On this analysis, in this setting, if this simple, routine performance of an unskilled task to be undertaken by a single individual suffices, Strickland could mold individuals or minute groups *128 into convenient categories, and then package, wrap and label them as independent contractors. That would frustrate the Act.

Only one factor gives us pause: The contract permitted, and each occasionally used substitutes whose wages were paid by Foster 9 or Baccus. 10 We believe, however, that in this total atmosphere this merely reflected an acquiescence in a practice or an implied right in the contract of employment, as such, rather than a manifestation of a business operation by each as entrepreneur. 11

A watching and protection service may constitute a permissible independent contract, 12 but on the applicable standards 13 we hold this to be employment, and as such in violation of the Act.
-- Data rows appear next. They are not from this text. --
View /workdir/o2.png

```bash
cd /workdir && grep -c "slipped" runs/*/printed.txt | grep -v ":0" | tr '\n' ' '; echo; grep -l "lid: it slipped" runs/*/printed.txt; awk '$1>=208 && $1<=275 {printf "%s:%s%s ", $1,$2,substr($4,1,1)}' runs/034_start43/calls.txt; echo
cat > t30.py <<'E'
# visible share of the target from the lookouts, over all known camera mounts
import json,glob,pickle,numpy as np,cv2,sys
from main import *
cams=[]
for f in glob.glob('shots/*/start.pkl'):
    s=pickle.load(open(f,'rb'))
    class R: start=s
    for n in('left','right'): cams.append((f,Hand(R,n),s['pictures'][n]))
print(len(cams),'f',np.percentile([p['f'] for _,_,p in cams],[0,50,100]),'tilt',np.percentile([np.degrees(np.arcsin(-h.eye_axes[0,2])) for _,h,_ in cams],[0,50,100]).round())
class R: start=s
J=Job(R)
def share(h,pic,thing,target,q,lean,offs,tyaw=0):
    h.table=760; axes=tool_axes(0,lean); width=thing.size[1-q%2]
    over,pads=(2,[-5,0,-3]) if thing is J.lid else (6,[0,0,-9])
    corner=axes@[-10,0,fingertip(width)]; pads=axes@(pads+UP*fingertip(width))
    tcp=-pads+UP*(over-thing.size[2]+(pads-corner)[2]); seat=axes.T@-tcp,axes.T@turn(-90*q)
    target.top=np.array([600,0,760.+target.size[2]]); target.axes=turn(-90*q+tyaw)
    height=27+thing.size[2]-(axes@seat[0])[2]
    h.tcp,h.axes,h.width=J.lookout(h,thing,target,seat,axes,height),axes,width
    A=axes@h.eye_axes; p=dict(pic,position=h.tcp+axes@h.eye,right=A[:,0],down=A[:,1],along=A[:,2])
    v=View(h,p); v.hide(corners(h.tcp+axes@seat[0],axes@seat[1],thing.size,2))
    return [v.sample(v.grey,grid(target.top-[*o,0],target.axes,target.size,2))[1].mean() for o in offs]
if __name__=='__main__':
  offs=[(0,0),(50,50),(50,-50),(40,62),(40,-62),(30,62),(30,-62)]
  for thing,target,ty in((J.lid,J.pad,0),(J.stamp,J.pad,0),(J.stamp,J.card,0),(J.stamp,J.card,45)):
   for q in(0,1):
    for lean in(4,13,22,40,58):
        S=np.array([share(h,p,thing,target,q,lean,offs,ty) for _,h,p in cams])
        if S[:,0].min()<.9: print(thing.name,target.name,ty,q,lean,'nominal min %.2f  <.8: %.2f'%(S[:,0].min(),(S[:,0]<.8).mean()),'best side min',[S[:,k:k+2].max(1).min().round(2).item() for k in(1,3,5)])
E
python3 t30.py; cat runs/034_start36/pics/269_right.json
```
We, therefore, reverse No. 15428 (Foster) with directions to issue such orders as may be necessary to assure compliance in the future. Walling v. Florida Hardware Co., 5 Cir., 142 F.2d 444; Walling v. Youngerman-Reynolds Hardware Co., 325 U.S. 419, 65 S.Ct. 1242, 89 L.Ed. 1705; Walling v. Shenandoah-Dives Mining Co., 10 Cir., 134 F.2d 395; Walling v. Reid, 8 Cir., 139 F.2d 323; Fleming v. Jacksonville Paper Co., 5 Cir., 128 F.2d 395, modified on other grounds Walling v. Jacksonville Paper Co., 317 U.S. 564, 63 S.Ct. 332, 87 L.Ed. 460; Walling v. Panther Creek Mines, 7 Cir., 148 F.2d 604.

The Baccus claim is reversed for a new trial on the issue of the amount of unpaid statutory overtime, as we believe all of the evidence 14 should be freely received, analyzed and weighed in the light *129 of the existence of employment with whatever advantages the law accords to that status in establishing a claim under the Act. Anderson v. Mt. Clemens Pottery Co., 328 U.S. 680, 687-688, 66 S.Ct. 1187, 90 L.Ed. 1515, and see Mitchell v.